Democrats devolved last week into an intra-party dispute over abortion. It began with a controversy over Senator Bernie Sanders and Democratic national chairman Tom Perez’s support for Heath Mello, a mayoral candidate in Omaha, Nebraska, with a mixed record on the issue (though not as mixed as originally reported). NARAL Pro-Choice America pounced, calling the DNC’s move “not only disappointing” but “politically stupid.” By Friday, Perez had released a strong statement saying all Democrats must support a woman’s right to choose:
I fundamentally disagree with Heath Mello’s personal beliefs about women’s reproductive health.

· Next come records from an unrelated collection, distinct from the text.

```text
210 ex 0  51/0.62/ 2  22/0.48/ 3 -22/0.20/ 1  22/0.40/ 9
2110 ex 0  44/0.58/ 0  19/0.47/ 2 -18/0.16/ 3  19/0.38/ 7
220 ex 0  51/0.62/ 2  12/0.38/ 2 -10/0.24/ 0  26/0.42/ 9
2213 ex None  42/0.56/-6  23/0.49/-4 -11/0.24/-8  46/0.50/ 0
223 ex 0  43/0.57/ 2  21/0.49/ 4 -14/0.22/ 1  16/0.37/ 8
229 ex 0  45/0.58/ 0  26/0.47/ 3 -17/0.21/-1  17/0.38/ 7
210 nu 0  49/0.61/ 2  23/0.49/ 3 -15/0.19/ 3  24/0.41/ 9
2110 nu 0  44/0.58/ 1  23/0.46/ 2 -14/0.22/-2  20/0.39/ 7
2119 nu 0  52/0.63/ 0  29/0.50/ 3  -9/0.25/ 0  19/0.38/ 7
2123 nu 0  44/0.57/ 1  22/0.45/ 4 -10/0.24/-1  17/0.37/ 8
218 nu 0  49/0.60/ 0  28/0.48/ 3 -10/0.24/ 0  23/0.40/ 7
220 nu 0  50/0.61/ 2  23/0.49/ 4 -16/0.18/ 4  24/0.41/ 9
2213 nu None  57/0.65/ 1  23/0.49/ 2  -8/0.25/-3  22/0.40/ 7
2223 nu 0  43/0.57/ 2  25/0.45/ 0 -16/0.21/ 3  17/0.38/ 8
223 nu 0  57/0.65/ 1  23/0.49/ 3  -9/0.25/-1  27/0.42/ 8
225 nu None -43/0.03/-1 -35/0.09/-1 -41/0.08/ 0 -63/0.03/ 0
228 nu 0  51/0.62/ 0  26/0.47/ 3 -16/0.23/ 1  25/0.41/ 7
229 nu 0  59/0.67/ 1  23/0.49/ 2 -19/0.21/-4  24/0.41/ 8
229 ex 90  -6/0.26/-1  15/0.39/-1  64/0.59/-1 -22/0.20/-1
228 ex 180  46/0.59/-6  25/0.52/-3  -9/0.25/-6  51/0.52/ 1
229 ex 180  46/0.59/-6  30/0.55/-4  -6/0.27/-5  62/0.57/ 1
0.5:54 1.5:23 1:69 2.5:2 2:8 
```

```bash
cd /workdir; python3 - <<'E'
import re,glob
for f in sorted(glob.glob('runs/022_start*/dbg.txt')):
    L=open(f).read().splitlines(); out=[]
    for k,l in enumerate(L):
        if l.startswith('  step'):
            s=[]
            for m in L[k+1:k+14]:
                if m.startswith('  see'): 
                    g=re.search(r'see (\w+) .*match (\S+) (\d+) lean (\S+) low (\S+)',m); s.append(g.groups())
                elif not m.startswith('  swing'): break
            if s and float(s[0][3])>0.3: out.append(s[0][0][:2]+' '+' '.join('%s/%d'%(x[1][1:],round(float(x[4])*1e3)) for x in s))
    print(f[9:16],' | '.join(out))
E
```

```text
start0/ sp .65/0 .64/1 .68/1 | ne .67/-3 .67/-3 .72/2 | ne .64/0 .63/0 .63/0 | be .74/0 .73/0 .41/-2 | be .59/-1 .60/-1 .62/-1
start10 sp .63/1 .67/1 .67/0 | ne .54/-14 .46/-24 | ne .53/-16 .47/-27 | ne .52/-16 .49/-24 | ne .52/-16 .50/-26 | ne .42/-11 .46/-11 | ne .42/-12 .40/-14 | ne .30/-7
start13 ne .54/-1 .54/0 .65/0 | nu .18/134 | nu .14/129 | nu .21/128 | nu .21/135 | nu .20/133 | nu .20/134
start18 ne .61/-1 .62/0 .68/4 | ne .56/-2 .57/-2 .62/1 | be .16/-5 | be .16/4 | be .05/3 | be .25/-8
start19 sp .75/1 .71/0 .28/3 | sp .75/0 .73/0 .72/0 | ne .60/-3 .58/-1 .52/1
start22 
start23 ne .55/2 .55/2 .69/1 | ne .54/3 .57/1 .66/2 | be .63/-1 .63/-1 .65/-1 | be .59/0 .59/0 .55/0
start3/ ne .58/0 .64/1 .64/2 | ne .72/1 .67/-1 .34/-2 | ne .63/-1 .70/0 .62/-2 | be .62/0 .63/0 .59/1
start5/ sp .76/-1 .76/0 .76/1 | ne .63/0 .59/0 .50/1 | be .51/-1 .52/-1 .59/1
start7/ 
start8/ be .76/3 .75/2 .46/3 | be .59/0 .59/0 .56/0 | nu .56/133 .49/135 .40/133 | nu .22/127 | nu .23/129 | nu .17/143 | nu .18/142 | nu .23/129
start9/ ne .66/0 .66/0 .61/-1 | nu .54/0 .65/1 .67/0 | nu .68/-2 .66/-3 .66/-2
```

It is a promising step that Mello now shares the Democratic Party’s position on women’s fundamental rights. Every candidate who runs as a Democrat should do the same because every woman should be able to make her own health choices. Period.
Perez told The New York Times he respects Democrats with “personal beliefs” against abortion, but vowed to fight any politician who tries to legislate against women’s reproductive rights. Other party leaders took a different tone. House Minority Leader Nancy Pelosi said it was “of course” possible to be pro-life and a Democrat. “I have served many years in Congress with members who have not shared my very positive, my family would say aggressive, position on promoting a woman’s right to choose,” she said. Senate Minority Leader Chuck Schumer described the Democratic Party as both “strongly pro-choice” and “a big tent.” Democratic strategist Lis Smith told MSNBC, “My concern is that if we impose these purity tests that we will purify ourselves into irrelevance, and we will purify our party to the point where we can only win elections in states that touch salt water.”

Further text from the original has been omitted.